Sigue dando de qué hablar internacionalmente, la insólita decisión del régimen sandinista de declarar presidente de la Asamblea Nacional a un difunto.
Como es sabido, el militante sandinista René Núñez Téllez falleció el 10 de septiembre pasado siendo presidente del poder legislativo de Nicaragua, pero en vez de ser reemplazado como establece la Ley en el caso de que uno de los directivos parlamentarios cause baja por fallecimiento, lo que hicieron los diputados fue ratificarlo en el cargo.
Se entiende que un cuerpo legislativo es por su propia naturaleza el lugar donde se toman las decisiones más razonadas y razonables. De manera que nombrar a un difunto como presidente de la Asamblea Nacional “es una bofetada al sentido común y un golpe bajo a la cordura”, según se comentó en un periódico ecuatoriano. Y cosas parecidas se han dicho en medios de comunicación de otros países, porque semejante decisión de los diputados nicaragüenses es digna de Ripley, no de un parlamento.
Sin embargo, que los miembros de un partido de vocación totalitaria, como es el FSLN, tomen una decisión tan irracional como esa, no puede ser causa de sorpresa. Lo insólito es que fuera respaldada por diputados liberales, o sea que supuestamente profesan una ideología laica y racionalista, ajena a supersticiones religiosas y políticas.
Hacer inmortales a sus líderes es una vieja pretensión de los regímenes y partidos totalitarios. Por ejemplo, en Corea del Norte, el dictador Kim Il Sung, fallecido hace 12 años, sigue siendo presidente de ese país comunista. En Venezuela, el finado coronel Hugo Chávez es oficialmente el “comandante eterno” de la revolución bolivariana.
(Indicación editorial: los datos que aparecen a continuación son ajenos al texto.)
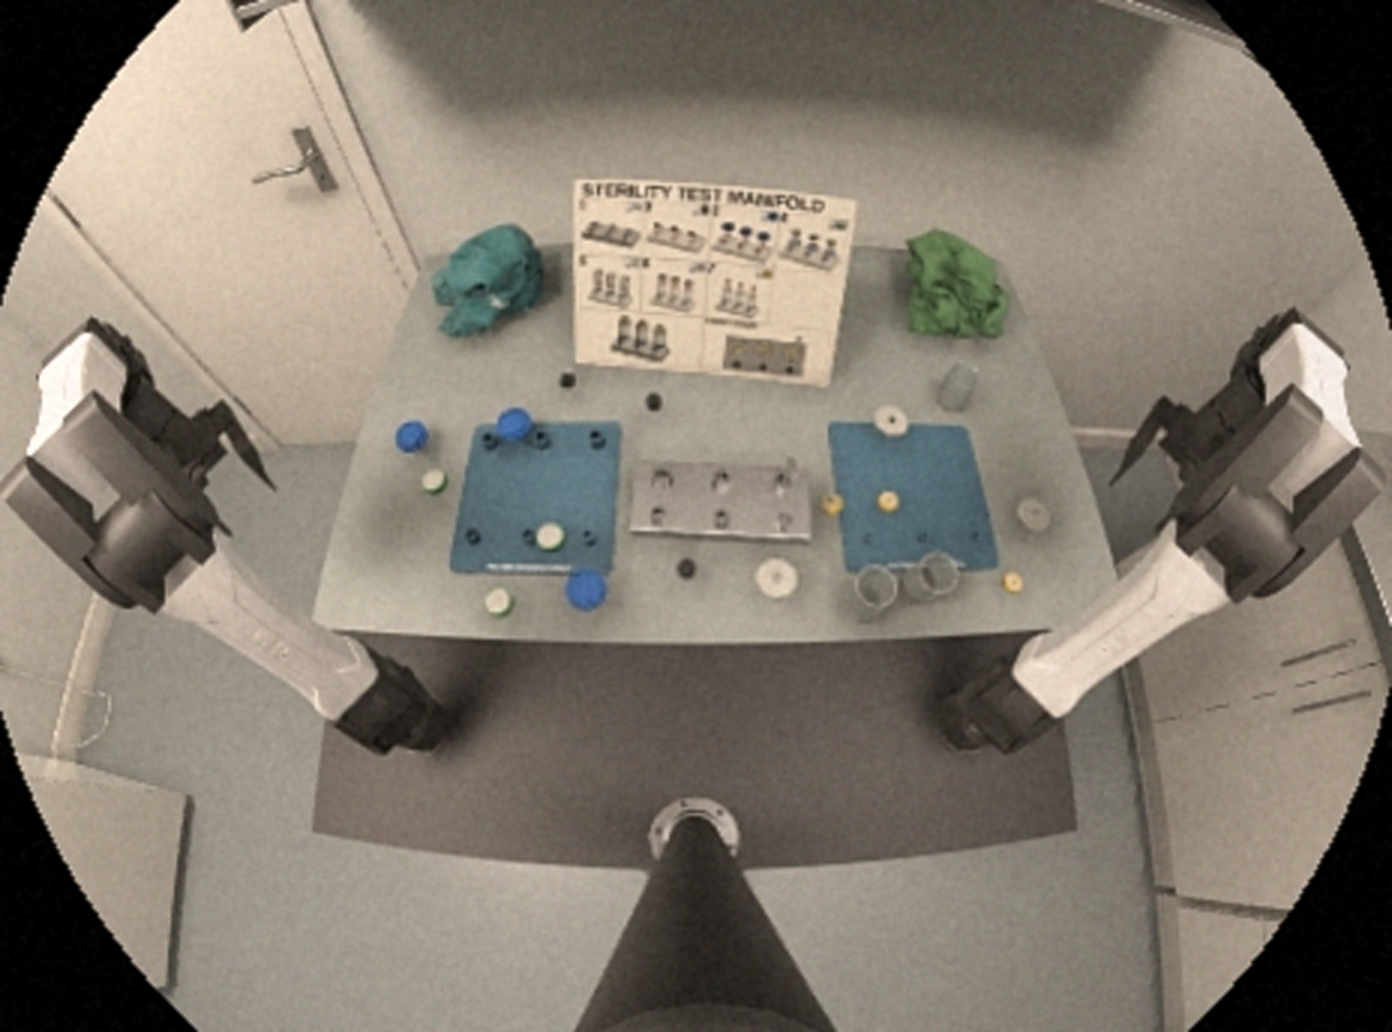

La momia de Lenin aún se conserva en la Plaza Roja de Moscú esperando que llegue el momento de su resurrección.
En realidad, esta superstición se originó en la Rusia comunista de los años 20 del siglo pasado. Máximo Gorki, emblemático escritor soviético de aquella época, decía creer en la inmortalidad de la especie humana —aunque no en la del individuo—, la que según él sería como un dios inmortal. Pero su camarada, Anatoli Lunacharski, quien era “comisario del pueblo para la educación”, o sea ministro, sí creía que la ciencia podría darle la inmortalidad al hombre. Él formó parte de un grupo filosófico llamado los “constructores de Dios”, quienes sostenían que los avances de la ciencia permitirían alcanzar tal objetivo.
Lunacharski y Trofin Lysenko, precursor de la Academia de Ciencias de la URSS, fundaron con ese fin el Comité Soviético para la Investigación Psíquica, cuya misión era demostrar que la revolución comunista además de ser un cambio social radical implicaba la creación de un ser humano superior. El mismo Lenin apoyaba ese proyecto, pero cuando murió en 1924 no se decretó que aún después de muerto seguiría siendo presidente del Consejo de Comisarios del Pueblo. Lo que hicieron fue embalsamarlo con una técnica asombrosa en esa época, bajo el supuesto de que en algún momento la ciencia derrotaría a la muerte y el eminente líder comunista podría ser resucitado.
Hasta hoy algunos nostálgicos del antiguo comunismo siguen esperando que eso ocurra, actúan al contrario de la ética cristiana que manda a dejar que los muertos —quienes quiera que hayan sido—, descansen en paz.